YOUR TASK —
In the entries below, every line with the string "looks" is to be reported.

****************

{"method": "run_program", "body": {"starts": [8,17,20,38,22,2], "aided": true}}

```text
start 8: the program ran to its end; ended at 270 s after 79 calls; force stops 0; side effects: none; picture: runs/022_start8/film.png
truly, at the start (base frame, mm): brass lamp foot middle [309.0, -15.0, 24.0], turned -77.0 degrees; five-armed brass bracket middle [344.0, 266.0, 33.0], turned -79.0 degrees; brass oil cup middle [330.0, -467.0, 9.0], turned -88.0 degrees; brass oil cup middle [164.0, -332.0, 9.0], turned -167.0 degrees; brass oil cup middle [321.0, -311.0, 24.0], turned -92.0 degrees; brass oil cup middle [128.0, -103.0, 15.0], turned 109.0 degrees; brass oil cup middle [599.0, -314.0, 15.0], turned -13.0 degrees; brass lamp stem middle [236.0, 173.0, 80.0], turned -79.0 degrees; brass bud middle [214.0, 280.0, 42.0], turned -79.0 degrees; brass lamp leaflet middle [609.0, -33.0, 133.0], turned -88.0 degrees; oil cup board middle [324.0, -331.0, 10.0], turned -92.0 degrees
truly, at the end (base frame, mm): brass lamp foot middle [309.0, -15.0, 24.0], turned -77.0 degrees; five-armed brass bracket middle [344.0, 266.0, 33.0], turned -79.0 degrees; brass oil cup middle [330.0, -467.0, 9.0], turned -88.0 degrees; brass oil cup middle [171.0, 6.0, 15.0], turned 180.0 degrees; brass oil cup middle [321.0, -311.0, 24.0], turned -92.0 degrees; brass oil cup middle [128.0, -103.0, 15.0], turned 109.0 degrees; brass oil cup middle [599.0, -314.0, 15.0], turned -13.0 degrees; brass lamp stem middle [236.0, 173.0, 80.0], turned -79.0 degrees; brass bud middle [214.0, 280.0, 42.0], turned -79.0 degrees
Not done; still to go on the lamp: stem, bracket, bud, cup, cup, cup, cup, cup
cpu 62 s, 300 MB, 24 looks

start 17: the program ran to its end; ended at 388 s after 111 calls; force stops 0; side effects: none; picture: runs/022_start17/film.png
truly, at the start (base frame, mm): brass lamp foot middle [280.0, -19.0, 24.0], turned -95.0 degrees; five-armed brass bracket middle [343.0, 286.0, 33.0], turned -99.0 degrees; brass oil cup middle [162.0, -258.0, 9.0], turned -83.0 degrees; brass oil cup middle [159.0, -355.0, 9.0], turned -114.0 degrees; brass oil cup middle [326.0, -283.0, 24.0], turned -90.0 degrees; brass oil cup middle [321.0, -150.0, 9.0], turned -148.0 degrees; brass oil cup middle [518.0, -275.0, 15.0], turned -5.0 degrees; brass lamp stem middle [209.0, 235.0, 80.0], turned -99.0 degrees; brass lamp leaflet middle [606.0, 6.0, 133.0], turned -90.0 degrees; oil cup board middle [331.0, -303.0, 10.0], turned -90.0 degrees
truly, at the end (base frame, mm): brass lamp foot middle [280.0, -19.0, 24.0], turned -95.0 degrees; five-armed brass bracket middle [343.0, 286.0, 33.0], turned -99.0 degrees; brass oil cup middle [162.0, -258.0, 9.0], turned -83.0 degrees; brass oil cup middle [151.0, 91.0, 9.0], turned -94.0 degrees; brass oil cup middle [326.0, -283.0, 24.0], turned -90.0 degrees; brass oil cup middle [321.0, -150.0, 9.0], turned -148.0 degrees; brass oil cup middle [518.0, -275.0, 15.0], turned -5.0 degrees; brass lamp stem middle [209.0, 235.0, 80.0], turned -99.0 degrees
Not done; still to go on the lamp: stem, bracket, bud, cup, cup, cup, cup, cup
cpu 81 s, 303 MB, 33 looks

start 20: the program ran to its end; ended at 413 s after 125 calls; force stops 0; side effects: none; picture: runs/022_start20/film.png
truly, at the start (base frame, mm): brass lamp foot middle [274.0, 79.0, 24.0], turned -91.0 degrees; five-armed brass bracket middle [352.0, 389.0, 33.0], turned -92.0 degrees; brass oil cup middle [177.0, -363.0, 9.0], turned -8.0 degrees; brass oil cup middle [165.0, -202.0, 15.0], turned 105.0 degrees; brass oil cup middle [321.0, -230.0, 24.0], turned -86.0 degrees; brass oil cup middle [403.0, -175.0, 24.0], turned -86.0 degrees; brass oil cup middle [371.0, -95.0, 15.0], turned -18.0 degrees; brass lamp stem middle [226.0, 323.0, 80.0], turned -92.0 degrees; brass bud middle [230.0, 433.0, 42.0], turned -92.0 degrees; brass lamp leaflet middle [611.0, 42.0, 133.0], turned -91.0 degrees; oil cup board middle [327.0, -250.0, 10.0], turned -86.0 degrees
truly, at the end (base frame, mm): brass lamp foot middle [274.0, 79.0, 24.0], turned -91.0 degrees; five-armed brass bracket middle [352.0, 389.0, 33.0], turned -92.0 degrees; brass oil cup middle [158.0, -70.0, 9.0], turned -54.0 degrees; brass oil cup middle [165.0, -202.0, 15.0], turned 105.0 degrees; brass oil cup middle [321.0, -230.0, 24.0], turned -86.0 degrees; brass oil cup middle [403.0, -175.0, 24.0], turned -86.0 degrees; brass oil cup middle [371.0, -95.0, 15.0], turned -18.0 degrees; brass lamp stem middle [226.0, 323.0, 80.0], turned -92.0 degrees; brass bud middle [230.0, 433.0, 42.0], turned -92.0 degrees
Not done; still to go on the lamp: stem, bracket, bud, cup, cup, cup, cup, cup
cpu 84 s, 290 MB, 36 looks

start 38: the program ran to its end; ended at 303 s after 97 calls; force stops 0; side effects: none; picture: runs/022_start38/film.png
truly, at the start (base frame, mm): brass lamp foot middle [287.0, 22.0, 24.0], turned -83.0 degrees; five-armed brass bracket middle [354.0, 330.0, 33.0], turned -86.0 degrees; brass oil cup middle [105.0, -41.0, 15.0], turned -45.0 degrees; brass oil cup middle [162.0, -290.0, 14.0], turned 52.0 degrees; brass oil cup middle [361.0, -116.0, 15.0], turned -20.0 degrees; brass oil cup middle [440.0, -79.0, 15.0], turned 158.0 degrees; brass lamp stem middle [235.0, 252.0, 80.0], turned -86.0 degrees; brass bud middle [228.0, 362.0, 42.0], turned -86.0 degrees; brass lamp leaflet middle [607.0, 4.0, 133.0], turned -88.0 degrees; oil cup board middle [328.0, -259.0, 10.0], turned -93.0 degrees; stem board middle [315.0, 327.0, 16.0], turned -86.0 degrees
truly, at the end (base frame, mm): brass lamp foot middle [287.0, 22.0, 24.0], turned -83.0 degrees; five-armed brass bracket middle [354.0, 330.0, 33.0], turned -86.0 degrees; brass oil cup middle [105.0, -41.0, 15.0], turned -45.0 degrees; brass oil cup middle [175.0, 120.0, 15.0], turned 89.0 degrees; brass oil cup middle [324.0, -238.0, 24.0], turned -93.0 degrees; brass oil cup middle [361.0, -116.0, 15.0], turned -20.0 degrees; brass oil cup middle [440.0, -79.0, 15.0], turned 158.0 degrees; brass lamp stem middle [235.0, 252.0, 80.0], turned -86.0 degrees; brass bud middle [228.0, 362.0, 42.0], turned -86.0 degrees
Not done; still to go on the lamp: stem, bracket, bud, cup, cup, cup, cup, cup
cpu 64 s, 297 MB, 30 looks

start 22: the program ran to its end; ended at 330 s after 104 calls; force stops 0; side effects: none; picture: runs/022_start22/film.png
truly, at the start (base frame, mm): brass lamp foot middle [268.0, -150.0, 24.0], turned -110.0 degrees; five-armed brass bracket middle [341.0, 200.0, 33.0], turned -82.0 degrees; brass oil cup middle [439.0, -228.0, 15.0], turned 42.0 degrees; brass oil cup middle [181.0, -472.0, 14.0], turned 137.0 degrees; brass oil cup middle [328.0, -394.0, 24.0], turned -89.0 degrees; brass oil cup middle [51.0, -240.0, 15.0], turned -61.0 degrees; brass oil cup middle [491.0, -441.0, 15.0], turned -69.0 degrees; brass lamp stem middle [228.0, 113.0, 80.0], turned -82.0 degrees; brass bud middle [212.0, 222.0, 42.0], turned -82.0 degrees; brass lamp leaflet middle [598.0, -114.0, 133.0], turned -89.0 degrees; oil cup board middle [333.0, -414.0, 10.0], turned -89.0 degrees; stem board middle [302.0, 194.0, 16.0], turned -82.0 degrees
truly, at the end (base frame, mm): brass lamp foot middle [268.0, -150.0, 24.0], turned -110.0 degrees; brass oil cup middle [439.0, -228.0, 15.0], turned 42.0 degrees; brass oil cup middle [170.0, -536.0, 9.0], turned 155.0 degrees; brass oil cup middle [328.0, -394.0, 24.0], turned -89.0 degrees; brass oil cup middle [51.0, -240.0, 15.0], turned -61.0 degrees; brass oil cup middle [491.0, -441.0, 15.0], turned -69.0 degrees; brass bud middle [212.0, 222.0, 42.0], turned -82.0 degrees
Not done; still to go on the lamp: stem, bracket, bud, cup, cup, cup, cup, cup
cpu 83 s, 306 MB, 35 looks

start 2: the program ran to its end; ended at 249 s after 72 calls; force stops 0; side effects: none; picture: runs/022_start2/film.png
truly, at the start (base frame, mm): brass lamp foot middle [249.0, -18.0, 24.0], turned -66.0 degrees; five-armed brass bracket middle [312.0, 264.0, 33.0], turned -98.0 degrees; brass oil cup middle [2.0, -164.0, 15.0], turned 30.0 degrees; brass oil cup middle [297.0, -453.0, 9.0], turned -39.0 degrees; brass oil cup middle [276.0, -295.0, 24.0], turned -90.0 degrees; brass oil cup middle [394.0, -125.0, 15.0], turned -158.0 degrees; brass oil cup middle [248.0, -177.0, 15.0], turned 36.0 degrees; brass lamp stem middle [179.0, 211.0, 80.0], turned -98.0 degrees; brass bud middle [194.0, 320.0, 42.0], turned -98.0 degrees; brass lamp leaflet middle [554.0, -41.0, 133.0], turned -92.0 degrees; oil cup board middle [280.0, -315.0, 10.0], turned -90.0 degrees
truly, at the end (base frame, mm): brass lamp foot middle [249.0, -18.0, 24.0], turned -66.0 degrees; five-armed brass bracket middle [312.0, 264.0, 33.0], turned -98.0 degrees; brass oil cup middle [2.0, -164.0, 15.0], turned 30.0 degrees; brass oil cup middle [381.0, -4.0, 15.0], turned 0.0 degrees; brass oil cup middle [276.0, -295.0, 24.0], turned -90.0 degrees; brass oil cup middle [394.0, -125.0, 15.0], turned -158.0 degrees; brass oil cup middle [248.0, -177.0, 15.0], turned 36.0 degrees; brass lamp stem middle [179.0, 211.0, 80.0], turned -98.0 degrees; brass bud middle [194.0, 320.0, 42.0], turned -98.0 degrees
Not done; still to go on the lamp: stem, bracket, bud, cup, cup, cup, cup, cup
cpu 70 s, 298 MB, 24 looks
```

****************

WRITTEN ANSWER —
cpu 62 s, 300 MB, 24 looks
cpu 81 s, 303 MB, 33 looks
cpu 84 s, 290 MB, 36 looks
cpu 64 s, 297 MB, 30 looks
cpu 83 s, 306 MB, 35 looks
cpu 70 s, 298 MB, 24 looks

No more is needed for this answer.